Selain itu, ia menegaskan bahwa Indonesia tetap berpegang pada aturan internasional yang berlaku. 

Oleh karena itu, pemerintah tidak akan mengambil kebijakan yang bertentangan dengan kesepakatan global.

  • Komitmen pada UNCLOS Jadi Dasar Kebijakan

Sugiono menekankan bahwa Indonesia menghormati United Nations Convention on the Law of the Sea sebagai dasar hukum internasional di bidang kelautan. 

Ia menjelaskan bahwa pengakuan Indonesia sebagai negara kepulauan tidak terlepas dari kepatuhan terhadap aturan tersebut.

Menurutnya, UNCLOS mengatur bahwa negara kepulauan tidak boleh memberlakukan tarif pada selat yang menjadi jalur pelayaran internasional.

  • Dukung Kebebasan Pelayaran Internasional

Lebih lanjut, Sugiono menegaskan bahwa Indonesia mendukung kebebasan pelayaran global.

Ia berharap seluruh negara dapat menjaga jalur pelayaran tetap terbuka dan netral.

“Kita juga berharap ada lintasan yang bebas dan saya kira itu semua adalah komitmen banyak negara untuk bisa menciptakan satu jalur pelayaran yang bebas, yang netral, (dan) saling mendukung,” kata Sugiono, Kamis (23/4/2026).

“Jadi, tidak.
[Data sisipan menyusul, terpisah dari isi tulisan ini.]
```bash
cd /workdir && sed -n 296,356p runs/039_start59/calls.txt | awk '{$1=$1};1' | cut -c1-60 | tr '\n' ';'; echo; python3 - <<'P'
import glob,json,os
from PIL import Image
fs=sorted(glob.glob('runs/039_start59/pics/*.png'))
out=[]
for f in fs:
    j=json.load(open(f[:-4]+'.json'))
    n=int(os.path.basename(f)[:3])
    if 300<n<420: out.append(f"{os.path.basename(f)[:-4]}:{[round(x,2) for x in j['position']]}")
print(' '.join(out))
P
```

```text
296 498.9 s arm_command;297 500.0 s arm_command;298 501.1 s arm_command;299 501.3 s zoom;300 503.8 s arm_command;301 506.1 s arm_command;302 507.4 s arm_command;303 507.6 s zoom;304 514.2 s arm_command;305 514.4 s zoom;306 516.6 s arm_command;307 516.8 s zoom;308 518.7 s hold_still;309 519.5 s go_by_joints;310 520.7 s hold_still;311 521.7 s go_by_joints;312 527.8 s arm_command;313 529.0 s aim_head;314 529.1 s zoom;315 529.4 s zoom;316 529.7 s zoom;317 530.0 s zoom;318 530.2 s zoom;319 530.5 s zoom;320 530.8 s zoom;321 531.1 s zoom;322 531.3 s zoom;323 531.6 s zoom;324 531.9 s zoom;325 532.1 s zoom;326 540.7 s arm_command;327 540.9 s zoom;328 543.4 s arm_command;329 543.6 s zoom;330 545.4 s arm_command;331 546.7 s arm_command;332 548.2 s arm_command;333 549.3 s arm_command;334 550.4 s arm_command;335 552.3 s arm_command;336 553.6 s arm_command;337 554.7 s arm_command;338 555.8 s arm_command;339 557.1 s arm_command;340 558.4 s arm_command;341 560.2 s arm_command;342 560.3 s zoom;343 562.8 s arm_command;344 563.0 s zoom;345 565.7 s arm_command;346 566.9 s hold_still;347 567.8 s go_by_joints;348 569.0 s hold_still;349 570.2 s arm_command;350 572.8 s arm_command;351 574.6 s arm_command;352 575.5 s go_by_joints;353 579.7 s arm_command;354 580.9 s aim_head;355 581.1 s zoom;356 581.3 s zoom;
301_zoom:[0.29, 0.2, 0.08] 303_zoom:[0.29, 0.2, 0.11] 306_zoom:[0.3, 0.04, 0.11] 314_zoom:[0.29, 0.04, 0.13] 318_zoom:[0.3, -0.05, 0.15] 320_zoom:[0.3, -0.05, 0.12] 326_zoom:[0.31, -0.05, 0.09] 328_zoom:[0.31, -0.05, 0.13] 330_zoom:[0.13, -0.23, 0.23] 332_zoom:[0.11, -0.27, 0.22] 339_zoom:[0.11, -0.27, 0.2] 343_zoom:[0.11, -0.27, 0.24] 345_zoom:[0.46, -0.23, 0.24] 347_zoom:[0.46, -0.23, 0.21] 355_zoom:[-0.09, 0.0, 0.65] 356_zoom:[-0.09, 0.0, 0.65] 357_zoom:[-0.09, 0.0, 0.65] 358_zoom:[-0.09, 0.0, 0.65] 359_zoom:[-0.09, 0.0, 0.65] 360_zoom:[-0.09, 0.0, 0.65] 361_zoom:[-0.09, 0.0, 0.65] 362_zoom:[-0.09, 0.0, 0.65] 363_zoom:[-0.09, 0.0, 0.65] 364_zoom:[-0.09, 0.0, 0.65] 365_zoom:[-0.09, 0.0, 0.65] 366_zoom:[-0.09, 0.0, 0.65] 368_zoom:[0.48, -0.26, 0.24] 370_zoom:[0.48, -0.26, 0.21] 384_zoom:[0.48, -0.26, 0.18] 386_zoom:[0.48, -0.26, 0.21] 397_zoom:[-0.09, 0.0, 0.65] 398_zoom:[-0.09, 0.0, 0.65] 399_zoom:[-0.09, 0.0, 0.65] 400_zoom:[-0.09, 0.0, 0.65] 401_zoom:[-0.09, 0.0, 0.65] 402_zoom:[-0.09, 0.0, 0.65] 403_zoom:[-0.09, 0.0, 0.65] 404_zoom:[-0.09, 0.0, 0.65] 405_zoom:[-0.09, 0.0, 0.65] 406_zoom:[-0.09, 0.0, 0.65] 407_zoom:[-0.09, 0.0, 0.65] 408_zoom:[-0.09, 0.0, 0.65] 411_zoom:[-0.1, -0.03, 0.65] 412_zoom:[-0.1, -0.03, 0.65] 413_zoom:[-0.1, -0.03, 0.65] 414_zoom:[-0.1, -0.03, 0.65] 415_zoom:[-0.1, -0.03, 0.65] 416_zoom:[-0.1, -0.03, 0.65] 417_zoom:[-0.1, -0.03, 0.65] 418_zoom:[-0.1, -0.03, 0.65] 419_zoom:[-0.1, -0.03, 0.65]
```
Indonesia tidak pada posisi untuk melakukan itu (memberlakukan tarif di Selat Malaka),” tegas Sugiono.

  • Wacana Tarif Sempat Muncul dari Kementerian Keuangan

Sebelumnya, wacana pengenaan tarif sempat muncul dari Menteri Keuangan RI, Purbaya Sadewa. 

Namun demikian, pemerintah melalui Kementerian Luar Negeri langsung memberikan klarifikasi terkait posisi resmi Indonesia.

Dengan demikian, kebijakan luar negeri tetap mengedepankan kepatuhan terhadap hukum internasional dan stabilitas kawasan.

  • Pandangan Negara Tetangga Soal Selat Malaka

Sementara itu, Menteri Luar Negeri Singapura, Vivian Balakrishnan, juga menegaskan pentingnya menjaga Selat Malaka sebagai jalur pelayaran terbuka.

“Hak untuk melintas dijamin untuk semua negara. Kami tidak akan ikut serta dalam upaya apa pun untuk menutup, mencegat, atau mengenakan bea masuk di wilayah sekitar kami,” kata Balakrishnan.

  • Selat Malaka Jalur Strategis Dunia

Sebagai informasi, Selat Malaka merupakan salah satu jalur pelayaran internasional tersibuk di dunia.

Jalur ini diatur dalam pasal 37, 38, dan 39 UNCLOS yang telah diratifikasi Indonesia.

Karena itu, setiap kebijakan yang diambil harus mempertimbangkan stabilitas global dan kepentingan bersama antarnegara. (ARIF)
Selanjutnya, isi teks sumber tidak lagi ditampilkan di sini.